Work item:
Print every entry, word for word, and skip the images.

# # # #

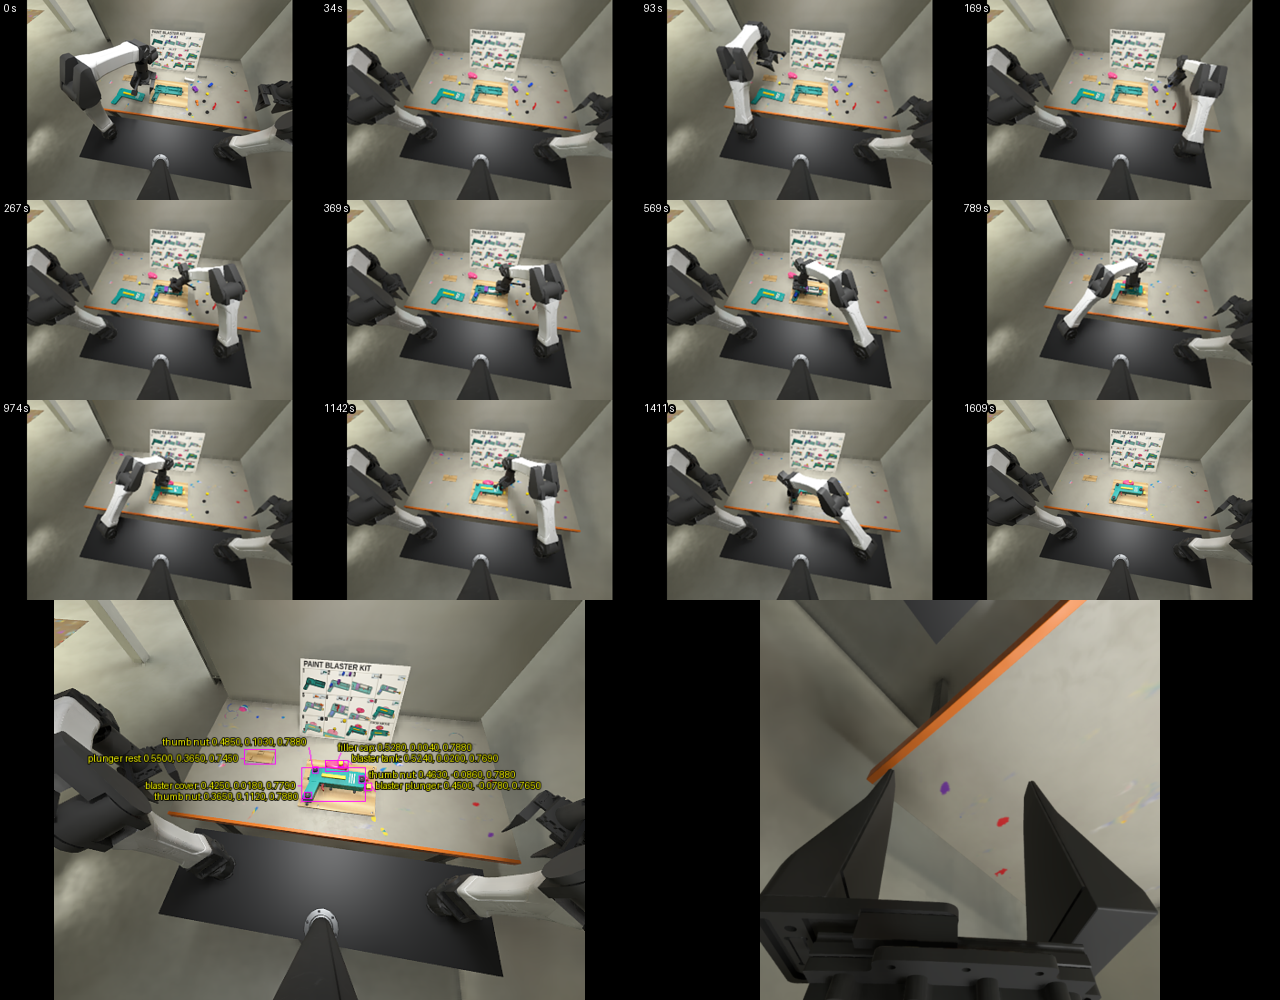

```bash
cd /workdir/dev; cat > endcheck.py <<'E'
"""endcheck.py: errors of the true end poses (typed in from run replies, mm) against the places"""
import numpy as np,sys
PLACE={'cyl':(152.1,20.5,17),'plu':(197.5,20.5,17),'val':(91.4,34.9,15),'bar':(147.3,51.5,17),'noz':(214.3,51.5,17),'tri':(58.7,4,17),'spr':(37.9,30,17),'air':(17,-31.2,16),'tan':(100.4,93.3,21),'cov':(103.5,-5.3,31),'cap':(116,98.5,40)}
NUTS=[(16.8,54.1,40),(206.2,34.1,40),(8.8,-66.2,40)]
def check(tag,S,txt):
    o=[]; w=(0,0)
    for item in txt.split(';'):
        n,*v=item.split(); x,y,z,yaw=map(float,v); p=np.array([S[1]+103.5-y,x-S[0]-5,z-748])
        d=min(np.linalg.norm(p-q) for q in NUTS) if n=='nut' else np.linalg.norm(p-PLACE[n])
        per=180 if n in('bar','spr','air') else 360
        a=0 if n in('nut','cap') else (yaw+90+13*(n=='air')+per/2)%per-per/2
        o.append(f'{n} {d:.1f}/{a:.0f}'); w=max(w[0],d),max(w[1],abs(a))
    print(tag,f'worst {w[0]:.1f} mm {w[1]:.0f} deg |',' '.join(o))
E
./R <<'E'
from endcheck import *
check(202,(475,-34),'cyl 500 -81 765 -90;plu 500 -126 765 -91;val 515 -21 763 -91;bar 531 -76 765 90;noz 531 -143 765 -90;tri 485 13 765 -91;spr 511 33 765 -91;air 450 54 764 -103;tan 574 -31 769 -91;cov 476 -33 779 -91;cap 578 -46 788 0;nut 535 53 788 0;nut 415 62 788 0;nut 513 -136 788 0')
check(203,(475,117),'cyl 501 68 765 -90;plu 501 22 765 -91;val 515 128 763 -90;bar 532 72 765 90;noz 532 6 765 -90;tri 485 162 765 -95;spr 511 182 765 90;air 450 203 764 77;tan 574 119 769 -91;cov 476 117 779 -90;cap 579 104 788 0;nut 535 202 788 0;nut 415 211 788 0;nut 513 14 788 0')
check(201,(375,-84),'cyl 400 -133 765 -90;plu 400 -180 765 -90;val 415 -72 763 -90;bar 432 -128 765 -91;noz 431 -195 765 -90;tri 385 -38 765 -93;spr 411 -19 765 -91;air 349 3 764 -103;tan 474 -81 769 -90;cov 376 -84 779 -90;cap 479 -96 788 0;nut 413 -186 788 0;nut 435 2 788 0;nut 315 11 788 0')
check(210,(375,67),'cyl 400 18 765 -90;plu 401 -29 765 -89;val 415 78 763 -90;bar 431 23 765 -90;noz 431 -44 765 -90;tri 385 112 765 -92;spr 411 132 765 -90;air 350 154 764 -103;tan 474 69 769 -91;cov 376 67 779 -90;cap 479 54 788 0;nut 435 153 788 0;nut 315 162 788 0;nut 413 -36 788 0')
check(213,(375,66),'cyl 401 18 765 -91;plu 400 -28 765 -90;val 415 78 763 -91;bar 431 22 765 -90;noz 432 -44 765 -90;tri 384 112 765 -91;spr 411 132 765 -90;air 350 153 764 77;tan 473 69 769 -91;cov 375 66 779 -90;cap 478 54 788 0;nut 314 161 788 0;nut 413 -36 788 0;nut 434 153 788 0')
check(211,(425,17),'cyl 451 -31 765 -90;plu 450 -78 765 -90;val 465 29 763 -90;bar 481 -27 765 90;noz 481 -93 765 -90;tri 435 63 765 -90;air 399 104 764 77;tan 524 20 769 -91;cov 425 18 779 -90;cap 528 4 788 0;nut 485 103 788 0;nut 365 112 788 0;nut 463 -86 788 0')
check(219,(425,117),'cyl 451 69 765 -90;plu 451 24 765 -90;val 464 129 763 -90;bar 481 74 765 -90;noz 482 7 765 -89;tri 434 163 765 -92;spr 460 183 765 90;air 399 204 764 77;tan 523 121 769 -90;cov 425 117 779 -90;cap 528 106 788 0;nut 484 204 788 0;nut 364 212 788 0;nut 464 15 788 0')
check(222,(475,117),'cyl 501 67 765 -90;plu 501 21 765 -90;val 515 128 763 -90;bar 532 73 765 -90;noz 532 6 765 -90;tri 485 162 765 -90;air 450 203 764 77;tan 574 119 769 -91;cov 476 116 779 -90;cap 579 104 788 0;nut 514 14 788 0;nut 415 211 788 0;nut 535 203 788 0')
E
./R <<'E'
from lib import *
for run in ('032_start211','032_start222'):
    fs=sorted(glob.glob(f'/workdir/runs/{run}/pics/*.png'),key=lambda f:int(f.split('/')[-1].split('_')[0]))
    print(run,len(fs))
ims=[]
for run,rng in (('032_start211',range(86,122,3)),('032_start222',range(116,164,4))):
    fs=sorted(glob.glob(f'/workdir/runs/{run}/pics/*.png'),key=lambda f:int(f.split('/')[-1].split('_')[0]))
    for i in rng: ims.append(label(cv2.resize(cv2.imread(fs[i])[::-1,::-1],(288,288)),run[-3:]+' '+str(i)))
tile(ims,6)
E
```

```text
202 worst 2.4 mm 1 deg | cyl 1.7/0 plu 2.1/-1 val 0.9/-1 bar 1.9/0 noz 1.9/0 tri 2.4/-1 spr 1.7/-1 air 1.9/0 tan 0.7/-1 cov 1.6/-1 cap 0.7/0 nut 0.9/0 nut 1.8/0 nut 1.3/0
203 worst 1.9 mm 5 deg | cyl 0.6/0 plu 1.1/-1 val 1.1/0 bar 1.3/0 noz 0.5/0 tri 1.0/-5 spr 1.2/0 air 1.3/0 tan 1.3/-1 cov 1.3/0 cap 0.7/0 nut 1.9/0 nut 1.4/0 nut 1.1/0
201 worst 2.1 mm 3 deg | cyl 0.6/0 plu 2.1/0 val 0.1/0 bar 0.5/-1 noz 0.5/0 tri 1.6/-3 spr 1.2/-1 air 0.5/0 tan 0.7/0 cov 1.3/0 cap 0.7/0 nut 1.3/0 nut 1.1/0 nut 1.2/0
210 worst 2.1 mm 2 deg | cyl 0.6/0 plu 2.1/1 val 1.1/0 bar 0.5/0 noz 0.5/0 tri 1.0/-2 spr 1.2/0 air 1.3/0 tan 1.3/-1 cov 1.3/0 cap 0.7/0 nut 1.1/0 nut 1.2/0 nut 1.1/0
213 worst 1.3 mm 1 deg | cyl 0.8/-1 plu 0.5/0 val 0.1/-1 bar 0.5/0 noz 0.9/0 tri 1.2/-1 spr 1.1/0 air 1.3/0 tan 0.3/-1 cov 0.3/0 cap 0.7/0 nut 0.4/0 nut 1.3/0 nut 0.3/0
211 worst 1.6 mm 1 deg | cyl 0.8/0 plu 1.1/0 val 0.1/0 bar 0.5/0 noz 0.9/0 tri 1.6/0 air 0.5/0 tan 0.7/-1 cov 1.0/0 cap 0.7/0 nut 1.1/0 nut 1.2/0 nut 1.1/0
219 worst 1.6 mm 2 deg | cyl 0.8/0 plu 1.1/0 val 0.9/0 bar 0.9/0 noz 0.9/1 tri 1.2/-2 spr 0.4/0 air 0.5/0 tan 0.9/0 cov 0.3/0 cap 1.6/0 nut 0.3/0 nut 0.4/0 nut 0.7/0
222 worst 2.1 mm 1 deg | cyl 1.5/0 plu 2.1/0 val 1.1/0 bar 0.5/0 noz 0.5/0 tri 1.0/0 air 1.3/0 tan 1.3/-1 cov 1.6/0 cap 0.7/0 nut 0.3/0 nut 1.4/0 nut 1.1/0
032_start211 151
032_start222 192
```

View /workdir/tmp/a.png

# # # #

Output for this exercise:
```bash
cd /workdir/dev; cat > endcheck.py <<'E'
"""endcheck.py: errors of the true end poses (typed in from run replies, mm) against the places"""
import numpy as np,sys
PLACE={'cyl':(152.1,20.5,17),'plu':(197.5,20.5,17),'val':(91.4,34.9,15),'bar':(147.3,51.5,17),'noz':(214.3,51.5,17),'tri':(58.7,4,17),'spr':(37.9,30,17),'air':(17,-31.2,16),'tan':(100.4,93.3,21),'cov':(103.5,-5.3,31),'cap':(116,98.5,40)}
NUTS=[(16.8,54.1,40),(206.2,34.1,40),(8.8,-66.2,40)]
def check(tag,S,txt):
    o=[]; w=(0,0)
    for item in txt.split(';'):
        n,*v=item.split(); x,y,z,yaw=map(float,v); p=np.array([S[1]+103.5-y,x-S[0]-5,z-748])
        d=min(np.linalg.norm(p-q) for q in NUTS) if n=='nut' else np.linalg.norm(p-PLACE[n])
        per=180 if n in('bar','spr','air') else 360
        a=0 if n in('nut','cap') else (yaw+90+13*(n=='air')+per/2)%per-per/2
        o.append(f'{n} {d:.1f}/{a:.0f}'); w=max(w[0],d),max(w[1],abs(a))
    print(tag,f'worst {w[0]:.1f} mm {w[1]:.0f} deg |',' '.join(o))
E
./R <<'E'
from endcheck import *
check(202,(475,-34),'cyl 500 -81 765 -90;plu 500 -126 765 -91;val 515 -21 763 -91;bar 531 -76 765 90;noz 531 -143 765 -90;tri 485 13 765 -91;spr 511 33 765 -91;air 450 54 764 -103;tan 574 -31 769 -91;cov 476 -33 779 -91;cap 578 -46 788 0;nut 535 53 788 0;nut 415 62 788 0;nut 513 -136 788 0')
check(203,(475,117),'cyl 501 68 765 -90;plu 501 22 765 -91;val 515 128 763 -90;bar 532 72 765 90;noz 532 6 765 -90;tri 485 162 765 -95;spr 511 182 765 90;air 450 203 764 77;tan 574 119 769 -91;cov 476 117 779 -90;cap 579 104 788 0;nut 535 202 788 0;nut 415 211 788 0;nut 513 14 788 0')
check(201,(375,-84),'cyl 400 -133 765 -90;plu 400 -180 765 -90;val 415 -72 763 -90;bar 432 -128 765 -91;noz 431 -195 765 -90;tri 385 -38 765 -93;spr 411 -19 765 -91;air 349 3 764 -103;tan 474 -81 769 -90;cov 376 -84 779 -90;cap 479 -96 788 0;nut 413 -186 788 0;nut 435 2 788 0;nut 315 11 788 0')
check(210,(375,67),'cyl 400 18 765 -90;plu 401 -29 765 -89;val 415 78 763 -90;bar 431 23 765 -90;noz 431 -44 765 -90;tri 385 112 765 -92;spr 411 132 765 -90;air 350 154 764 -103;tan 474 69 769 -91;cov 376 67 779 -90;cap 479 54 788 0;nut 435 153 788 0;nut 315 162 788 0;nut 413 -36 788 0')
check(213,(375,66),'cyl 401 18 765 -91;plu 400 -28 765 -90;val 415 78 763 -91;bar 431 22 765 -90;noz 432 -44 765 -90;tri 384 112 765 -91;spr 411 132 765 -90;air 350 153 764 77;tan 473 69 769 -91;cov 375 66 779 -90;cap 478 54 788 0;nut 314 161 788 0;nut 413 -36 788 0;nut 434 153 788 0')
check(211,(425,17),'cyl 451 -31 765 -90;plu 450 -78 765 -90;val 465 29 763 -90;bar 481 -27 765 90;noz 481 -93 765 -90;tri 435 63 765 -90;air 399 104 764 77;tan 524 20 769 -91;cov 425 18 779 -90;cap 528 4 788 0;nut 485 103 788 0;nut 365 112 788 0;nut 463 -86 788 0')
check(219,(425,117),'cyl 451 69 765 -90;plu 451 24 765 -90;val 464 129 763 -90;bar 481 74 765 -90;noz 482 7 765 -89;tri 434 163 765 -92;spr 460 183 765 90;air 399 204 764 77;tan 523 121 769 -90;cov 425 117 779 -90;cap 528 106 788 0;nut 484 204 788 0;nut 364 212 788 0;nut 464 15 788 0')
check(222,(475,117),'cyl 501 67 765 -90;plu 501 21 765 -90;val 515 128 763 -90;bar 532 73 765 -90;noz 532 6 765 -90;tri 485 162 765 -90;air 450 203 764 77;tan 574 119 769 -91;cov 476 116 779 -90;cap 579 104 788 0;nut 514 14 788 0;nut 415 211 788 0;nut 535 203 788 0')
E
./R <<'E'
from lib import *
for run in ('032_start211','032_start222'):
    fs=sorted(glob.glob(f'/workdir/runs/{run}/pics/*.png'),key=lambda f:int(f.split('/')[-1].split('_')[0]))
    print(run,len(fs))
ims=[]
for run,rng in (('032_start211',range(86,122,3)),('032_start222',range(116,164,4))):
    fs=sorted(glob.glob(f'/workdir/runs/{run}/pics/*.png'),key=lambda f:int(f.split('/')[-1].split('_')[0]))
    for i in rng: ims.append(label(cv2.resize(cv2.imread(fs[i])[::-1,::-1],(288,288)),run[-3:]+' '+str(i)))
tile(ims,6)
E
```

```text
202 worst 2.4 mm 1 deg | cyl 1.7/0 plu 2.1/-1 val 0.9/-1 bar 1.9/0 noz 1.9/0 tri 2.4/-1 spr 1.7/-1 air 1.9/0 tan 0.7/-1 cov 1.6/-1 cap 0.7/0 nut 0.9/0 nut 1.8/0 nut 1.3/0
203 worst 1.9 mm 5 deg | cyl 0.6/0 plu 1.1/-1 val 1.1/0 bar 1.3/0 noz 0.5/0 tri 1.0/-5 spr 1.2/0 air 1.3/0 tan 1.3/-1 cov 1.3/0 cap 0.7/0 nut 1.9/0 nut 1.4/0 nut 1.1/0
201 worst 2.1 mm 3 deg | cyl 0.6/0 plu 2.1/0 val 0.1/0 bar 0.5/-1 noz 0.5/0 tri 1.6/-3 spr 1.2/-1 air 0.5/0 tan 0.7/0 cov 1.3/0 cap 0.7/0 nut 1.3/0 nut 1.1/0 nut 1.2/0
210 worst 2.1 mm 2 deg | cyl 0.6/0 plu 2.1/1 val 1.1/0 bar 0.5/0 noz 0.5/0 tri 1.0/-2 spr 1.2/0 air 1.3/0 tan 1.3/-1 cov 1.3/0 cap 0.7/0 nut 1.1/0 nut 1.2/0 nut 1.1/0
213 worst 1.3 mm 1 deg | cyl 0.8/-1 plu 0.5/0 val 0.1/-1 bar 0.5/0 noz 0.9/0 tri 1.2/-1 spr 1.1/0 air 1.3/0 tan 0.3/-1 cov 0.3/0 cap 0.7/0 nut 0.4/0 nut 1.3/0 nut 0.3/0
211 worst 1.6 mm 1 deg | cyl 0.8/0 plu 1.1/0 val 0.1/0 bar 0.5/0 noz 0.9/0 tri 1.6/0 air 0.5/0 tan 0.7/-1 cov 1.0/0 cap 0.7/0 nut 1.1/0 nut 1.2/0 nut 1.1/0
219 worst 1.6 mm 2 deg | cyl 0.8/0 plu 1.1/0 val 0.9/0 bar 0.9/0 noz 0.9/1 tri 1.2/-2 spr 0.4/0 air 0.5/0 tan 0.9/0 cov 0.3/0 cap 1.6/0 nut 0.3/0 nut 0.4/0 nut 0.7/0
222 worst 2.1 mm 1 deg | cyl 1.5/0 plu 2.1/0 val 1.1/0 bar 0.5/0 noz 0.5/0 tri 1.0/0 air 1.3/0 tan 1.3/-1 cov 1.6/0 cap 0.7/0 nut 0.3/0 nut 1.4/0 nut 1.1/0
032_start211 151
032_start222 192
```

View /workdir/tmp/a.png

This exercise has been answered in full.